Il serra la main d’Arnoldson et s’en alla.

Pold, qui songeait déjà à Mme Martinet, quitta bientôt la table. Lily le suivit.

L’Homme de la nuit et Adrienne restèrent en face l’un de l’autre.

VII UN SINISTRE AMOUREUX

Il était neuf heures et demie environ. Le dîner avait eu lieu au fond du jardin, sous une sorte de kiosque dont les murs disparaissaient sous les plantes grimpantes.

Par la porte entr’ouverte, la nuit entrait, toute parfumée de la respiration des fleurs.

Pas un bruit ne partait du jardin, pas un bruit ne venait de la villa.

Arnoldson et Adrienne étaient seuls, parfaitement seuls.

Ce silence, ce calme absolu, cette paix de toutes choses semblaient fortement impressionner Mme Lawrence, qui, soudain, prit peur de la solitude dans laquelle on l’avait laissée en face de cet homme.

Car Arnoldson lui faisait peur. Elle se leva, bien que son hôte touchât encore aux fruits du dessert.

Elle dit:

– Monsieur, si vous le voulez, nous rentrerons à la villa… Lily nous fera un peu de musique… Rentrons, monsieur; je sens que le froid de la nuit pourrait nous gagner, dans ce kiosque ouvert à tous les vents, à tous les courants d’air…

– Le froid, madame? fit Arnoldson fort tranquillement, et sans se déranger le moins du monde, le froid? Mais nous n’avons pas encore eu de nuit aussi chaude…

– Il n’empêche que les courants d’air… hasarda Adrienne, fort intriguée de l’attitude d’Arnoldson, qui ne se levait pas, bien qu’elle eût déjà quitté son siège.

– Ah! ah! les courants d’air!… Eh! madame, vous voulez rire? Eh bien! rions…

Et, avec son infernal sourire, Arnoldson montra d’un geste lent les bougies allumées sur la table.

– Regardez cette cire qui brûle, madame. Contemplez cette flamme, immobile et droite, et dites-moi s’il y a des courants d’air…

Adrienne tressaillit à ce langage inattendu. Elle ne comprenait point l’obstination de cet homme, et elle en était épouvantée. Elle avait envie de fuir. Elle repartit d’une voix tremblante d’anxiété:

– Alors, monsieur, vous ne voulez pas me reconduire à la villa?… Excusez-moi, mais j’ai des ordres à donner pour demain…

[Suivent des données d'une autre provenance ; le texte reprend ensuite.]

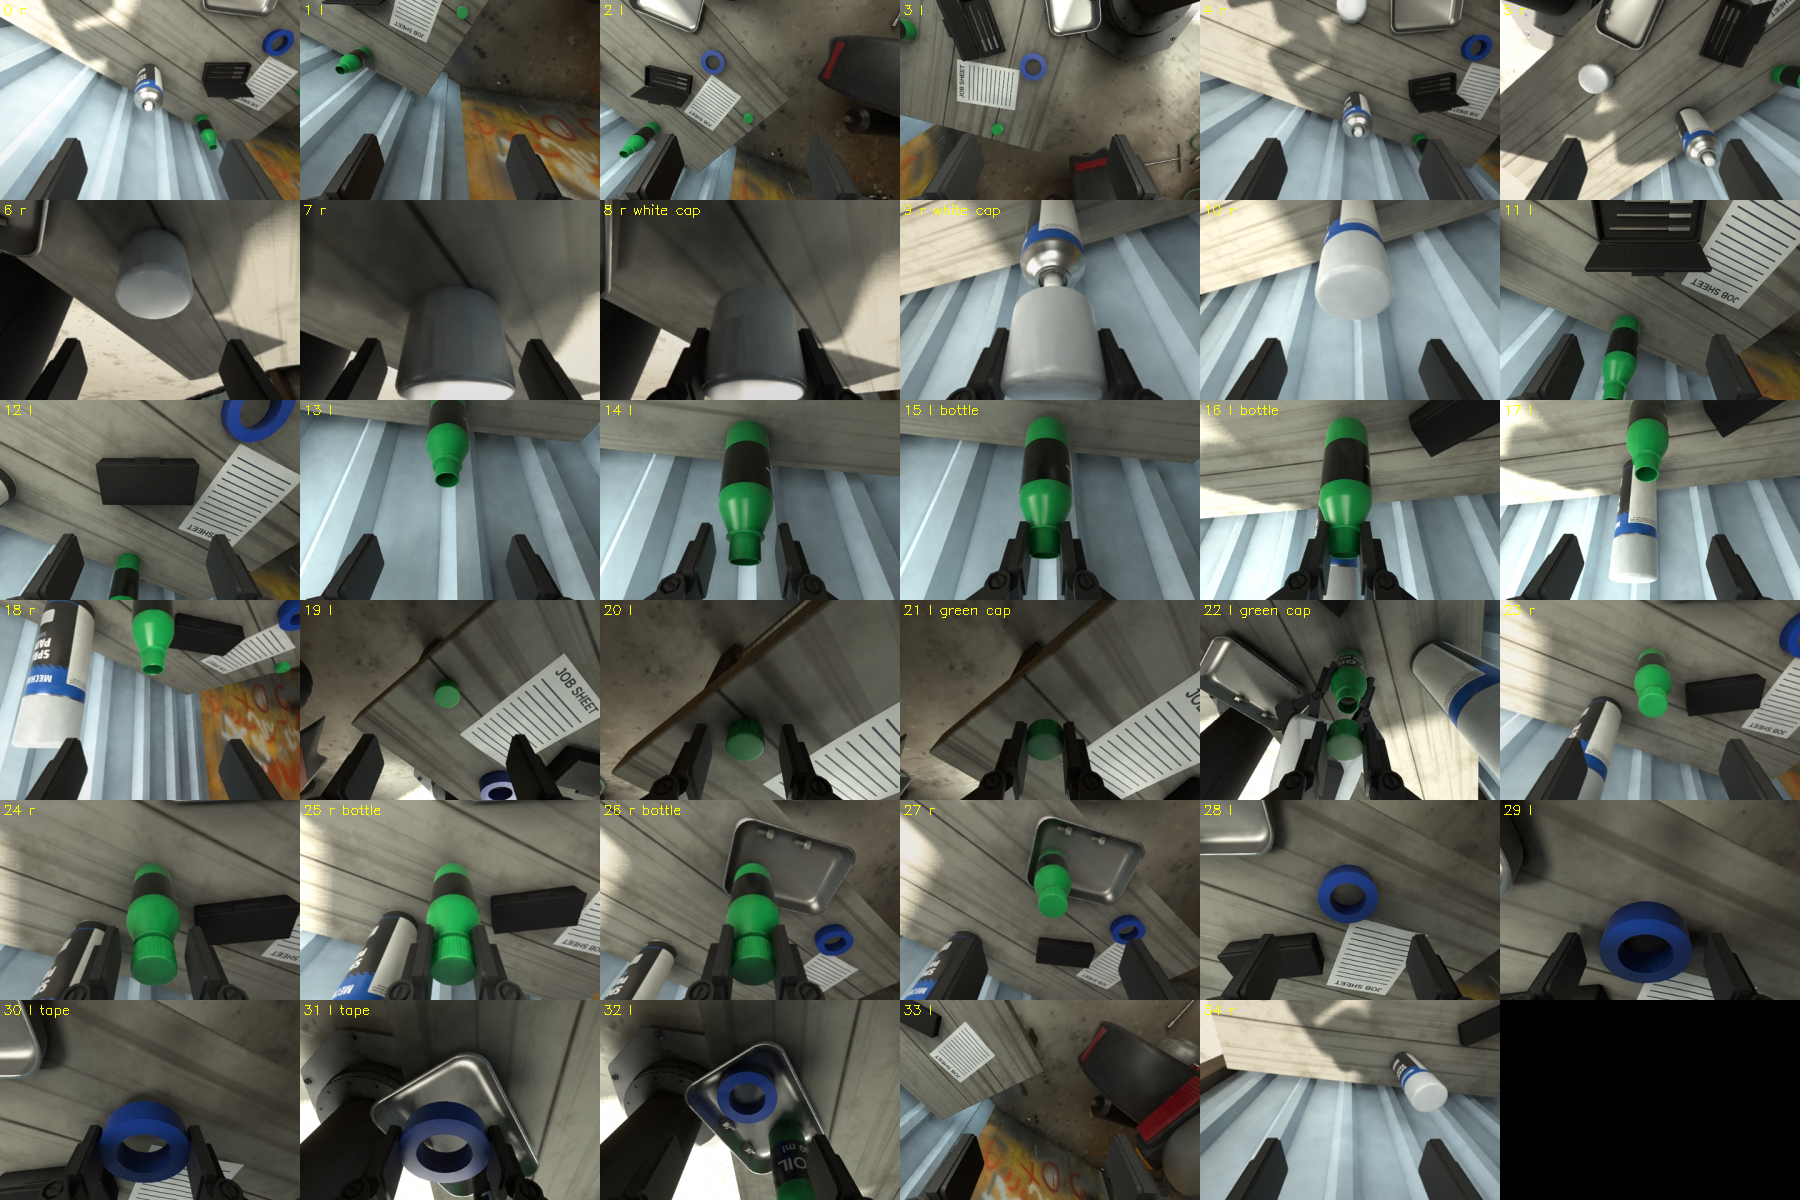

Et elle se dirigea vers la porte.

Un geste de l’Homme de la nuit l’arrêta.

Elle attendit. Que voulait-il d’elle?

Maintenant, Arnoldson avait pris un abricot, qu’il piqua de sa fourchette d’argent, et il regardait cet abricot au bout de cette fourchette.

– Des abricots en cette saison, madame? Vous avez des abricots superbes.

– Oui. Ils viennent de Grenade. Un ami…

– Un ami qui vous les a envoyés? Un ami?… Dites-moi, madame, fit Arnoldson en coupant l’abricot, dites-moi, vous avez beaucoup d’amis?

– Mais, monsieur… fit Adrienne, qui n’osait plus s’en aller et qui se demandait où cet homme voulait en venir, vous me posez des questions…

– … qui vous paraissent stupides, n’est-ce pas? Non, elles ne sont pas stupides… Je désirais savoir si vous avez beaucoup d’amis, parce que je voulais vous faire entendre qu’en ce cas vous pourriez réunir le dévouement de tous ces amis-là… et que ce dévouement collectif ne pourrait atteindre à la hauteur du mien.